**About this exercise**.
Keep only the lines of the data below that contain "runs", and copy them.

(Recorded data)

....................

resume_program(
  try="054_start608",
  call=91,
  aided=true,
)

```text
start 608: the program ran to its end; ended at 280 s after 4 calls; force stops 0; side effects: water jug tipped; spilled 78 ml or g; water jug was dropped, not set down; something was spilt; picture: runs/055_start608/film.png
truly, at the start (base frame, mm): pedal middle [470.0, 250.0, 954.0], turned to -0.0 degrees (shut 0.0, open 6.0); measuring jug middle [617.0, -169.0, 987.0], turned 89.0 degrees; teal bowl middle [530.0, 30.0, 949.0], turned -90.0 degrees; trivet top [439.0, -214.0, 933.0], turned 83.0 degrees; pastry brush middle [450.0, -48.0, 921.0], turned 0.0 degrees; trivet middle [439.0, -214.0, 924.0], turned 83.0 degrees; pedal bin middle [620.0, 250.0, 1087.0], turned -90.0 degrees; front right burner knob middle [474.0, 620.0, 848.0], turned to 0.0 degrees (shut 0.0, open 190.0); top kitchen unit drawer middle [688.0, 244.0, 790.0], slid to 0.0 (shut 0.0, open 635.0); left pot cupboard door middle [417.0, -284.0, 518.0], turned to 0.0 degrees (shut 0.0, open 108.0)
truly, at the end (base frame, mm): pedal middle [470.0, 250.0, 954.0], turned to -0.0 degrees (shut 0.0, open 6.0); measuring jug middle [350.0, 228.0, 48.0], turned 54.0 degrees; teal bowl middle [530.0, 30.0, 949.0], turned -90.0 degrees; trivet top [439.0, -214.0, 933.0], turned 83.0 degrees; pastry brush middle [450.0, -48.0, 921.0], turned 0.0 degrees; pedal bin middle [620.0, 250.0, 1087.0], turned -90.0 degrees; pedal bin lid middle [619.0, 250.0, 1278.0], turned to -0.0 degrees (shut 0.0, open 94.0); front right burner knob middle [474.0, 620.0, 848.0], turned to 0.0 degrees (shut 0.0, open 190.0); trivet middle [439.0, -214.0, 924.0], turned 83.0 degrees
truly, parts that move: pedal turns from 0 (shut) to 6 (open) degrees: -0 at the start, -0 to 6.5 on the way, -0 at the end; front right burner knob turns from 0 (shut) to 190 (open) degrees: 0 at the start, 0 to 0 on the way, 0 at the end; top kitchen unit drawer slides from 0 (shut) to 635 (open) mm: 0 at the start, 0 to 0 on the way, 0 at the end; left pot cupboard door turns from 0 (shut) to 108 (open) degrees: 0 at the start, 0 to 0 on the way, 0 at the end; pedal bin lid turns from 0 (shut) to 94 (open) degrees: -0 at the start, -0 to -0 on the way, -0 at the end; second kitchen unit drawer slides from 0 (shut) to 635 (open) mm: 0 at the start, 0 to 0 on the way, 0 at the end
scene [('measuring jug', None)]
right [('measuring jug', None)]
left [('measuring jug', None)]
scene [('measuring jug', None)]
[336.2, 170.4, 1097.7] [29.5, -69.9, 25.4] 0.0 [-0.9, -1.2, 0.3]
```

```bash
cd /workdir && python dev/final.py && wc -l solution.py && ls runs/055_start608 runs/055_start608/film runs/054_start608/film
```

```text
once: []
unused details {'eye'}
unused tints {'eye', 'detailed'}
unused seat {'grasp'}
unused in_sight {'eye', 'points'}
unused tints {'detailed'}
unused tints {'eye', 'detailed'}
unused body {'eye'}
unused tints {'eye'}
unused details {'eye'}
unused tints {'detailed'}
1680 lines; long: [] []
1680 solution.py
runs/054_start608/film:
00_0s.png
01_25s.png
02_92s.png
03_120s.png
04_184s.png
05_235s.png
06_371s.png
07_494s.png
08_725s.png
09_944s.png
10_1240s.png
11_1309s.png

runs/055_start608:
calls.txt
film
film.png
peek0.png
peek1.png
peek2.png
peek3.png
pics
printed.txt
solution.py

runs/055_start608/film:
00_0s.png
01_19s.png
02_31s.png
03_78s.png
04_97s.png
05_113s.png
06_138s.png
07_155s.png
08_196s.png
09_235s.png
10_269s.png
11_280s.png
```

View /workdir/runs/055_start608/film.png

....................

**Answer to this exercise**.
start 608: the program ran to its end; ended at 280 s after 4 calls; force stops 0; side effects: water jug tipped; spilled 78 ml or g; water jug was dropped, not set down; something was spilt; picture: runs/055_start608/film.png
cd /workdir && python dev/final.py && wc -l solution.py && ls runs/055_start608 runs/055_start608/film runs/054_start608/film
runs/054_start608/film:
runs/055_start608:
runs/055_start608/film:
View /workdir/runs/055_start608/film.png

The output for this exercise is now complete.